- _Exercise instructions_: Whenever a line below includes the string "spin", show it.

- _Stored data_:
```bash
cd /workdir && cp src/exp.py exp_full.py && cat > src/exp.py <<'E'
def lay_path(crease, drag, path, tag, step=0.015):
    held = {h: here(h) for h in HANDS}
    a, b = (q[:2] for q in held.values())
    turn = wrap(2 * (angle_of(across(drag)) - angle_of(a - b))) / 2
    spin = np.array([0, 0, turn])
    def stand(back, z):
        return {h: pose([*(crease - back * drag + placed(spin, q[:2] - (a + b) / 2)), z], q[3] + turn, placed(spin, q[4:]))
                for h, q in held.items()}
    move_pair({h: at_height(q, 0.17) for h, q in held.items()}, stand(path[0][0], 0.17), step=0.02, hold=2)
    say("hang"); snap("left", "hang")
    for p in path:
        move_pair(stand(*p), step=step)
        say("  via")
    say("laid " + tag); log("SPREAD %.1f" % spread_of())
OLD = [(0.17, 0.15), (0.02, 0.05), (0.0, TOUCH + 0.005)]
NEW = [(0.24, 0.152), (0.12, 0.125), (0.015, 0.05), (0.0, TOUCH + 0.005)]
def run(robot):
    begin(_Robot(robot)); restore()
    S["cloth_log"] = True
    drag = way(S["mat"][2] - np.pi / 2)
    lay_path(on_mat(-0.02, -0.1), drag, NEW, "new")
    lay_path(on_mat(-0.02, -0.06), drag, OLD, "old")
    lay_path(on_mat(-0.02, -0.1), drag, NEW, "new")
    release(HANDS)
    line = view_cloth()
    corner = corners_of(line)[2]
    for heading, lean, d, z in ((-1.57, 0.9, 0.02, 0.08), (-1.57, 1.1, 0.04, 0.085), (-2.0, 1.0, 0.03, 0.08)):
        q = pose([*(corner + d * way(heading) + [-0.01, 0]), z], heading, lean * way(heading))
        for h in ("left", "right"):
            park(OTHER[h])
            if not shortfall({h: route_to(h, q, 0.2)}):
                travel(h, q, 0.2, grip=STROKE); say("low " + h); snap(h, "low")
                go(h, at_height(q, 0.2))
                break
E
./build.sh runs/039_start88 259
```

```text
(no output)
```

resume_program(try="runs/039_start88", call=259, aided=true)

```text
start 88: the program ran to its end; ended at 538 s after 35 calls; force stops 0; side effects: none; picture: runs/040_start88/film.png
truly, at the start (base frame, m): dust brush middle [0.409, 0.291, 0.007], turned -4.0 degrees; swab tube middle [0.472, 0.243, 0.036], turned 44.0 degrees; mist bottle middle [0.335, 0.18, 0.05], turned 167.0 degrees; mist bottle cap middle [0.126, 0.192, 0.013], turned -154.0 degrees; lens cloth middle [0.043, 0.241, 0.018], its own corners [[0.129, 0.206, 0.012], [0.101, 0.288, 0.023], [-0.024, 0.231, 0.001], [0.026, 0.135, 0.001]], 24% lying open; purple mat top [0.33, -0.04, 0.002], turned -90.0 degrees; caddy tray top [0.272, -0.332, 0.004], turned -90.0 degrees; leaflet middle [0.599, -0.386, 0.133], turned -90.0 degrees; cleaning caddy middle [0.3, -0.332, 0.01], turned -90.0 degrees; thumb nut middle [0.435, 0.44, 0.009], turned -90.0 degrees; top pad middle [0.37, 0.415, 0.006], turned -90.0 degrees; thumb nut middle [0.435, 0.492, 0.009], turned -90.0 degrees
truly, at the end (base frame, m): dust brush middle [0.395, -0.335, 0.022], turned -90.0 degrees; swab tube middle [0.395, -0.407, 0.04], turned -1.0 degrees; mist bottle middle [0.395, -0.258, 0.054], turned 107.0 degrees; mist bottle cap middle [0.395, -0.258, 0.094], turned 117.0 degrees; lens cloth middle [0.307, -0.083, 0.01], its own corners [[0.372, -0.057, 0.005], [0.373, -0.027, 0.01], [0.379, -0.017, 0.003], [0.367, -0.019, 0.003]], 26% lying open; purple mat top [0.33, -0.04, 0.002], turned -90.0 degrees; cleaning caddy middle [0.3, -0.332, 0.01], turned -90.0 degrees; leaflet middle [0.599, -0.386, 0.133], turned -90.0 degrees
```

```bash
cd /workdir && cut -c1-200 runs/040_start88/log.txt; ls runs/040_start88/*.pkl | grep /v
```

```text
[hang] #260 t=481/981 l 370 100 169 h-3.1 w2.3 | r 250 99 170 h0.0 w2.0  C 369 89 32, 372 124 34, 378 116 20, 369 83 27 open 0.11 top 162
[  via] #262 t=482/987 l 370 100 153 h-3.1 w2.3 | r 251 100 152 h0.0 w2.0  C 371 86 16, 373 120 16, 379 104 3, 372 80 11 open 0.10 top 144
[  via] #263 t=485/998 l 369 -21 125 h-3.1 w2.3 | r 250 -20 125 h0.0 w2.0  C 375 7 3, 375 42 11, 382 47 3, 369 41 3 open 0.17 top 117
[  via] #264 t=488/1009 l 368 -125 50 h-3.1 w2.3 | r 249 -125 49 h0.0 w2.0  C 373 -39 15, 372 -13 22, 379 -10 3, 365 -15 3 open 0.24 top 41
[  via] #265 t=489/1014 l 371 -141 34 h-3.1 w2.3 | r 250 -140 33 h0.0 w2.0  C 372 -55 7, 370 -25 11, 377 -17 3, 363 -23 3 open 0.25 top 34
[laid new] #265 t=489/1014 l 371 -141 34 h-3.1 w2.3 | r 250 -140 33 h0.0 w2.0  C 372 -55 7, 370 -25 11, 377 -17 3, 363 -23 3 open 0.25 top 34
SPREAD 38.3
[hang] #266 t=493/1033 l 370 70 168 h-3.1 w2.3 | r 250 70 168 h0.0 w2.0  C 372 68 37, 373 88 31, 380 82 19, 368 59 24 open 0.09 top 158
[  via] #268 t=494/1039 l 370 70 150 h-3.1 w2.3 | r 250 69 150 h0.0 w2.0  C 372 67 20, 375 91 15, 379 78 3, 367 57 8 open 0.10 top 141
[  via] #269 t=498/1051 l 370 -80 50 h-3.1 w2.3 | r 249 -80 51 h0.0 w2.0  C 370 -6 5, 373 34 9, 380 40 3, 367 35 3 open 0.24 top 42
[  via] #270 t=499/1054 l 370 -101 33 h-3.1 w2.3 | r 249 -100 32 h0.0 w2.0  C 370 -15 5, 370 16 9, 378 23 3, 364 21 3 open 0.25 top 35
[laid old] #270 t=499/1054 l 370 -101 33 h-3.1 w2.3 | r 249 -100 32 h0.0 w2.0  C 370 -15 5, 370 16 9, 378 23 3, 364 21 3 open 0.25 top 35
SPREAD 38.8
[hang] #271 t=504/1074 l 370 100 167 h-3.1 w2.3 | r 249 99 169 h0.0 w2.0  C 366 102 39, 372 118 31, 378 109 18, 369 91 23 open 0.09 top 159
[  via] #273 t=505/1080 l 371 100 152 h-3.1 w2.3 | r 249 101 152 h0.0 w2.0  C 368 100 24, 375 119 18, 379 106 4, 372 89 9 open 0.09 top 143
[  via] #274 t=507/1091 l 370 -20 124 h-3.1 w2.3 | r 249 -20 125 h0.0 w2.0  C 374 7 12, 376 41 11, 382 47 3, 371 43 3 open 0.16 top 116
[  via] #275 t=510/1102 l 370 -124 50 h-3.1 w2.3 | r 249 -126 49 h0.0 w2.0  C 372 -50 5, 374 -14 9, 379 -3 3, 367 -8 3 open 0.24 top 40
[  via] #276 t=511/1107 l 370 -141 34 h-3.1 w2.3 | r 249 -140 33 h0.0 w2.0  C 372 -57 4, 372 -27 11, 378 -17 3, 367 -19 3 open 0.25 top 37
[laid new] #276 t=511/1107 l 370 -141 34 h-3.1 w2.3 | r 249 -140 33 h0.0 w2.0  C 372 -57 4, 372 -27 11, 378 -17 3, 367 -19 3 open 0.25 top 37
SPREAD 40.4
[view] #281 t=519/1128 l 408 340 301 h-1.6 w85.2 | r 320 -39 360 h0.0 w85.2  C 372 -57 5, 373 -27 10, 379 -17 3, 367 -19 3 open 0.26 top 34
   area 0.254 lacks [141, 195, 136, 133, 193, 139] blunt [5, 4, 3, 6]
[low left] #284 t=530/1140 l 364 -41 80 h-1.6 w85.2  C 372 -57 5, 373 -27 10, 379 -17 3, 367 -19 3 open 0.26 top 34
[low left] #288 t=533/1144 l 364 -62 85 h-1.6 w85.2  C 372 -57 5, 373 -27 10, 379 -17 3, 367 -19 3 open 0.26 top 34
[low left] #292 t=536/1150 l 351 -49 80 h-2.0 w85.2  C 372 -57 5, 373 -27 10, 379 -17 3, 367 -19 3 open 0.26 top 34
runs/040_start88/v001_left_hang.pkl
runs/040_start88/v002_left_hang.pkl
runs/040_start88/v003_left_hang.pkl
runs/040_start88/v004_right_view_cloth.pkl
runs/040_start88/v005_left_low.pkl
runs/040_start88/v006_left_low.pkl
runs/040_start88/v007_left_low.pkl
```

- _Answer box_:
    spin = np.array([0, 0, turn])
        return {h: pose([*(crease - back * drag + placed(spin, q[:2] - (a + b) / 2)), z], q[3] + turn, placed(spin, q[4:]))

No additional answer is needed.